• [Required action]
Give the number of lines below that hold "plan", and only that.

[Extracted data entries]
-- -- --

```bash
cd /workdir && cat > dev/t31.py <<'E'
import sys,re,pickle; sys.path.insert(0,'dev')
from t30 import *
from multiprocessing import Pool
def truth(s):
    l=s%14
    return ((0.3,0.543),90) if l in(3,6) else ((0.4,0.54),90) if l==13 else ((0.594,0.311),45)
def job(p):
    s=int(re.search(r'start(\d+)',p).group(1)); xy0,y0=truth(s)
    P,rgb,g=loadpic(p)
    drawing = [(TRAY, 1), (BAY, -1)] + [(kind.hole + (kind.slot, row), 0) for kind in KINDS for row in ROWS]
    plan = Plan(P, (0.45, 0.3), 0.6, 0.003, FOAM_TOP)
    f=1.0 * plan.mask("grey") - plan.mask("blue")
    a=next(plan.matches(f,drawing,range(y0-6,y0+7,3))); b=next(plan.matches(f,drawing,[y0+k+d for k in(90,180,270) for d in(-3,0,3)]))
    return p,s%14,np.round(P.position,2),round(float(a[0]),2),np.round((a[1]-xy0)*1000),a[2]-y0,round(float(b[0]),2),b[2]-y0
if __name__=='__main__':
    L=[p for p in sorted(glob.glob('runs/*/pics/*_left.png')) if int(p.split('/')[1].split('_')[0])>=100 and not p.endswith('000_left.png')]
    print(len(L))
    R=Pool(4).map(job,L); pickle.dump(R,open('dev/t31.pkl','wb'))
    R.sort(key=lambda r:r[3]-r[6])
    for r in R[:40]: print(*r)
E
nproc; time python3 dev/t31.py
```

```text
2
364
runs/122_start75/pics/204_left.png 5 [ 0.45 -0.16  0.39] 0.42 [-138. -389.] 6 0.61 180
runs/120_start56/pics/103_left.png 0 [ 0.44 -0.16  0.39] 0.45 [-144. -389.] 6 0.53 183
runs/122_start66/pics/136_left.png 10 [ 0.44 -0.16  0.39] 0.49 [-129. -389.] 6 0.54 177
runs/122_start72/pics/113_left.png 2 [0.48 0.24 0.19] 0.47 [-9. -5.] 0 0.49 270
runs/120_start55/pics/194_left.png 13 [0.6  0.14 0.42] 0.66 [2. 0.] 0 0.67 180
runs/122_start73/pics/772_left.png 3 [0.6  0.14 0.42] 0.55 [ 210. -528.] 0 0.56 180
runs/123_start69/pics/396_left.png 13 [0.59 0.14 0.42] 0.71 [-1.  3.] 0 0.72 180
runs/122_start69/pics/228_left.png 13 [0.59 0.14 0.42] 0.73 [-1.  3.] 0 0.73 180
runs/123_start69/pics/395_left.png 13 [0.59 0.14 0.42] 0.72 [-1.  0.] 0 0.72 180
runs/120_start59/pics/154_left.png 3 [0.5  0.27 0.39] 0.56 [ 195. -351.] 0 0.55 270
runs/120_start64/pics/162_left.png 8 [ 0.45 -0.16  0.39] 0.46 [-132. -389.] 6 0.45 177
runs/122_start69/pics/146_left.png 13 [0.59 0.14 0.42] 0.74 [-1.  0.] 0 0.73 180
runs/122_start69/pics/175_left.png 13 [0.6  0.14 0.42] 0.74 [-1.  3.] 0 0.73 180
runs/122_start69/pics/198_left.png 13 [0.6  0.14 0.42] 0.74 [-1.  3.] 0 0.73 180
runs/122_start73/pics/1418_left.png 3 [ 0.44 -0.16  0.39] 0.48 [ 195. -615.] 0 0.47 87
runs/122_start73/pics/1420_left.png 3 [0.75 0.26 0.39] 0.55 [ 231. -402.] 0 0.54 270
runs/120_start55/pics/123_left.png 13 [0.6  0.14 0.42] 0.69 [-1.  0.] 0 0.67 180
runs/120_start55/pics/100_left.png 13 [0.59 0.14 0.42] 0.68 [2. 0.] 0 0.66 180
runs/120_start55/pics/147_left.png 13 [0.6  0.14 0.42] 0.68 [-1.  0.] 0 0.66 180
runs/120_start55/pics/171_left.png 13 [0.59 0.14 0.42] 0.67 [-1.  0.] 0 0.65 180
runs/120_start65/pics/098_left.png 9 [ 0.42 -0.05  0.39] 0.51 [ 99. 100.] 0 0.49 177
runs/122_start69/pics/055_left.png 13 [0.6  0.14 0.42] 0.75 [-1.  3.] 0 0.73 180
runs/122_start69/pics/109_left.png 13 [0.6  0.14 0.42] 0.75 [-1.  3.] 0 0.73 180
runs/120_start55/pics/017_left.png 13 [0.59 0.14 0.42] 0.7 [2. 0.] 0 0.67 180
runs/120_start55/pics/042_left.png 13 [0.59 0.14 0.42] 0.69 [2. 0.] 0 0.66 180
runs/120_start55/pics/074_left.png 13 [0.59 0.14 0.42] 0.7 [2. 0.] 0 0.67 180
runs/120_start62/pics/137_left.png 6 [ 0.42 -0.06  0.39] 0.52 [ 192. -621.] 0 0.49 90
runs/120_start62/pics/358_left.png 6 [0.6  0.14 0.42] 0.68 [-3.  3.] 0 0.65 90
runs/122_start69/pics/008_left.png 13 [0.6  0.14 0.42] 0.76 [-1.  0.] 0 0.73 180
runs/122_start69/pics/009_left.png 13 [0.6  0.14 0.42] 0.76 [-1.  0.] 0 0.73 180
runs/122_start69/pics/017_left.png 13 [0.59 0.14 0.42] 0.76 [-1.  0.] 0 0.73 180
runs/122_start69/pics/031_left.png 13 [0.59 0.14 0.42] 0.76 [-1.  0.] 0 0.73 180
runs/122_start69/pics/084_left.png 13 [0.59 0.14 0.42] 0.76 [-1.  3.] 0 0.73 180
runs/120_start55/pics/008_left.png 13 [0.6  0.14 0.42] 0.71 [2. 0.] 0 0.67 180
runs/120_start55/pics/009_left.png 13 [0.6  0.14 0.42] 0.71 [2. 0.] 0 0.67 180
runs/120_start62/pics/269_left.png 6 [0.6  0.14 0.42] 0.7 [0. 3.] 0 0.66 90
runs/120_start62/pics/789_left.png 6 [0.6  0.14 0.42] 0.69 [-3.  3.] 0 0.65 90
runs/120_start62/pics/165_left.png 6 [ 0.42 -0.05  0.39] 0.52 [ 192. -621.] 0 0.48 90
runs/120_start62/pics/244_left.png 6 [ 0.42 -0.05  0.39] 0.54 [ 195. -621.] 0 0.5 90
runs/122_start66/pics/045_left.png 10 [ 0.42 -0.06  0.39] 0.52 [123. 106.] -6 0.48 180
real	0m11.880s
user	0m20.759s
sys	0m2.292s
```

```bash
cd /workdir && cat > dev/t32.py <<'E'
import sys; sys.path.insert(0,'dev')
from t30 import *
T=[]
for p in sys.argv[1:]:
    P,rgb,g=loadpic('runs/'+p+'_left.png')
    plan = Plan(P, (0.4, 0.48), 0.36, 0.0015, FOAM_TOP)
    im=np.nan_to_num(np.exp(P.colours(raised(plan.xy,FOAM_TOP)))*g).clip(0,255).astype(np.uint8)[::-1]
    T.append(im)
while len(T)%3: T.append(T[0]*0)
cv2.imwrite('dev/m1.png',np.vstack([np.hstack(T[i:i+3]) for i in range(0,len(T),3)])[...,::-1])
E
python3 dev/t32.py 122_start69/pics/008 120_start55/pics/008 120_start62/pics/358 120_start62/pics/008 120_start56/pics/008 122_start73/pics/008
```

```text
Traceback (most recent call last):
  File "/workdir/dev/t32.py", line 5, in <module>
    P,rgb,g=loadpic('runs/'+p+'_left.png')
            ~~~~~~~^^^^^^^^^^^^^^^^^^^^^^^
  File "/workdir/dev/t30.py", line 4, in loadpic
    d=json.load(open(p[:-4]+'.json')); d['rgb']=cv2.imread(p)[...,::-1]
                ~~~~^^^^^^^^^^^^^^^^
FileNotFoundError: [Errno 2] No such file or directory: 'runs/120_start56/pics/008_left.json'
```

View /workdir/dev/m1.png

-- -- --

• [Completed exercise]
5